Thus are drafted a whole class of "handmaids," whose function is to bear the children of the elite, to be fecund or else (else being certain death, sent out to be toxic-waste removers on outlying islands). The narrative frame for Atwood's dystopian vision is the hopeless private testimony of one of these surrogate mothers, Offred ("of" plus the name of her male protector).

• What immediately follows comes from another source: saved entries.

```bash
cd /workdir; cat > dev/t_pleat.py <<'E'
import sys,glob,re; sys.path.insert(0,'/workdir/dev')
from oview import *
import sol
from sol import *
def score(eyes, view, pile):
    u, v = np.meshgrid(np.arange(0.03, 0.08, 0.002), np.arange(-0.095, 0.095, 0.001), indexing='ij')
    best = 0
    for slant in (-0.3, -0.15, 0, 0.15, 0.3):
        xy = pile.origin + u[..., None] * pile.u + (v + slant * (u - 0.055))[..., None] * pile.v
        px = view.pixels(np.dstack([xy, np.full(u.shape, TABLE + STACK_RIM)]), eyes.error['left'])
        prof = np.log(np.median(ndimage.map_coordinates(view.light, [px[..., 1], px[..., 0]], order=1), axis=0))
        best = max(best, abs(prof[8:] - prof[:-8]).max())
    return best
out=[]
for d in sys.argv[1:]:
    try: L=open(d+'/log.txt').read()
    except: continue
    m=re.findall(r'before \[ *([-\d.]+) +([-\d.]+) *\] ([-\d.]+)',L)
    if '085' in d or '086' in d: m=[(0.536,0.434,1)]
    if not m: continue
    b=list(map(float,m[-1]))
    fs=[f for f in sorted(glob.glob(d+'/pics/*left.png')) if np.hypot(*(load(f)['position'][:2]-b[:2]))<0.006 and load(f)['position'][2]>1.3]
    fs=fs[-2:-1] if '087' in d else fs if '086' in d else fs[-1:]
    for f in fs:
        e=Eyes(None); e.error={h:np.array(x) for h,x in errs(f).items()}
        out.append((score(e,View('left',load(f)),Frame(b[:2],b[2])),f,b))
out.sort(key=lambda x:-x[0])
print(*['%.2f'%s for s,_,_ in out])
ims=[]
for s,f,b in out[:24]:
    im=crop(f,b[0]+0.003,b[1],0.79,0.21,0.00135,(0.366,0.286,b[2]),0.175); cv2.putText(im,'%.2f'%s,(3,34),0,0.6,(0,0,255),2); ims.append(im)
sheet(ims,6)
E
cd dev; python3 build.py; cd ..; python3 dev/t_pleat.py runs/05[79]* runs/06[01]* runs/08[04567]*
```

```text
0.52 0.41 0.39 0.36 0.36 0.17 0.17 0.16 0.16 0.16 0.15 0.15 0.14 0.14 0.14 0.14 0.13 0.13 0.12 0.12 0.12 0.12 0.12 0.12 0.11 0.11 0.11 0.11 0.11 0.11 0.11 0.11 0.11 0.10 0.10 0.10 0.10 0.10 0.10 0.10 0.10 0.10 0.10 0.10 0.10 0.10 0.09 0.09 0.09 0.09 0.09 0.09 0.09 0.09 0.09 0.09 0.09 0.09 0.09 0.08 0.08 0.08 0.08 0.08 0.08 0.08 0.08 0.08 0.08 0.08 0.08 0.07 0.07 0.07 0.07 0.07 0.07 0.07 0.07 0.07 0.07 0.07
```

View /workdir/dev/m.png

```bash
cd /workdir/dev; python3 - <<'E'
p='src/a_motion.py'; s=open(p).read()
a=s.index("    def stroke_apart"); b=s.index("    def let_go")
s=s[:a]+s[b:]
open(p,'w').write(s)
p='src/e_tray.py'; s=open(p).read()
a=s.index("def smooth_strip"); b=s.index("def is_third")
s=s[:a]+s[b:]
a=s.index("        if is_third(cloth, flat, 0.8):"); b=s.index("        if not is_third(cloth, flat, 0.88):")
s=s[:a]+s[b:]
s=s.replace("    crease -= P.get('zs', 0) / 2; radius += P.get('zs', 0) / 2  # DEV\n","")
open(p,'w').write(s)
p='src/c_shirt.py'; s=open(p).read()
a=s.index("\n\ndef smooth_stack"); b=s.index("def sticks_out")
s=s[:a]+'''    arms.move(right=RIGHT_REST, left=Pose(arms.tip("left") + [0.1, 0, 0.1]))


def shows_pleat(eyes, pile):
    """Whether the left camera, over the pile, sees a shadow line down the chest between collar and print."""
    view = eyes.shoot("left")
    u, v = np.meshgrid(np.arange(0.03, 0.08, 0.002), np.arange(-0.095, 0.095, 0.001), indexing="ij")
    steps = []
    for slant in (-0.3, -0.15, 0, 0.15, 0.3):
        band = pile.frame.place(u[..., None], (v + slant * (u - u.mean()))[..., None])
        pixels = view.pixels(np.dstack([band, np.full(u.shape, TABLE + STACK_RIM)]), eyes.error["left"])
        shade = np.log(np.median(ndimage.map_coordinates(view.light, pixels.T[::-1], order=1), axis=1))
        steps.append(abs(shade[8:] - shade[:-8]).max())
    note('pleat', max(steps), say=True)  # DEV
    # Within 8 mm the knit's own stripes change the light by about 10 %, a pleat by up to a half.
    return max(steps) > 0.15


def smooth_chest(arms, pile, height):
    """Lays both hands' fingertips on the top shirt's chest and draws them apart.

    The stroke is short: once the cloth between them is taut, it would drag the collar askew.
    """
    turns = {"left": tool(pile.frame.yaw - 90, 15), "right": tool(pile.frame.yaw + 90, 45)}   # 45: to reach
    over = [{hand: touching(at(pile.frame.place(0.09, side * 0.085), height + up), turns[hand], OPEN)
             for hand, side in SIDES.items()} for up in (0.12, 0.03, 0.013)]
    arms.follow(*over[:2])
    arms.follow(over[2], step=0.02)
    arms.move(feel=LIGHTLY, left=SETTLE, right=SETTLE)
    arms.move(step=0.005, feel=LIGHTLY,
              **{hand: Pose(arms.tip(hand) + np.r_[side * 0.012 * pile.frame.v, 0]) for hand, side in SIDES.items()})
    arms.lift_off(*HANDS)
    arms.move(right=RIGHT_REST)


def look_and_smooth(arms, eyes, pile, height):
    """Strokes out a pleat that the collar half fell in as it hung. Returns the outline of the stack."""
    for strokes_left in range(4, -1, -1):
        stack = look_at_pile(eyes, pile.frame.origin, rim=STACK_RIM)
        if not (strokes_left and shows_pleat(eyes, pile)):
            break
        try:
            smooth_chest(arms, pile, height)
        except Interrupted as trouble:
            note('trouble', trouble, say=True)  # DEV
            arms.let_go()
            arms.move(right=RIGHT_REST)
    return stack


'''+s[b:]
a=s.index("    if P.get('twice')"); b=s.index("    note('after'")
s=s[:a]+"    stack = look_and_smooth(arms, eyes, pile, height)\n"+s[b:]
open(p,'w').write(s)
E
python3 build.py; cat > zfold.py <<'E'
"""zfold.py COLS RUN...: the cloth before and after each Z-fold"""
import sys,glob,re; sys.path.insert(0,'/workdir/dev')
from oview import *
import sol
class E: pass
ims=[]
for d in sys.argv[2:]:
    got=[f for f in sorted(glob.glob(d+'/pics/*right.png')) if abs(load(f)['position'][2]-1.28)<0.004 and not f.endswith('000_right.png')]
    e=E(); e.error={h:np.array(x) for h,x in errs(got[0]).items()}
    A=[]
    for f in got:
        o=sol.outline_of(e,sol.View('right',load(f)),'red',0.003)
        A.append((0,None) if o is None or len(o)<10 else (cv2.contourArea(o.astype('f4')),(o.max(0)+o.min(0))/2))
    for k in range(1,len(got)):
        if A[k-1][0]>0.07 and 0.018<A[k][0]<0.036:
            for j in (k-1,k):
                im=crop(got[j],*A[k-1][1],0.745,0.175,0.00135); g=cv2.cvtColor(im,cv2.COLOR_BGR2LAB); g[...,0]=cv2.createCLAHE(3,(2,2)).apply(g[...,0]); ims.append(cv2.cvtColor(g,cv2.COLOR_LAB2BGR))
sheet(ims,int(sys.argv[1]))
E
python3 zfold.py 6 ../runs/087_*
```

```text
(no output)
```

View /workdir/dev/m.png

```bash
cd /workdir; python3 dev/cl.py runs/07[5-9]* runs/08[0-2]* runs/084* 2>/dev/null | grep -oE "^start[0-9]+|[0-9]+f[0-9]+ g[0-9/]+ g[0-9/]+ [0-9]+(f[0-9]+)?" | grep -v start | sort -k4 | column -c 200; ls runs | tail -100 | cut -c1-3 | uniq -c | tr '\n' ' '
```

Lying cradled by the body of the barren wife, being meanwhile serviced by the husband, Offred's "ceremony" must be successful—if she does not want to join the ranks of the other disappeared (which include her mother, her husband—dead—and small daughter, all taken away during the years of revolt). One Of her only human conduits is a gradually developing affair with her master's chauffeur—something that's balanced more than offset, though, by the master's hypocritically un-Puritan use of her as a kind of B-girl at private parties held by the ruling men in a spirit of nostalgia and lust. This latter relationship, edging into real need (the master's), is very effectively done; it highlights the handmaid's (read Everywoman's) eternal exploitation, profane or sacred ("We are two-legged wombs, that's all: sacred vessels, ambulatory chalices"). Atwood, to her credit, creates a chillingly specific, imaginable night-mare. The book is short on characterization—this is Atwood, never a warm writer, at her steeliest—and long on cynicism—it's got none of the human credibility of a work such as Walker Percy's Love In The Ruins. But the scariness is visceral, a world that's like a dangerous and even fatal grid, an electrified fence.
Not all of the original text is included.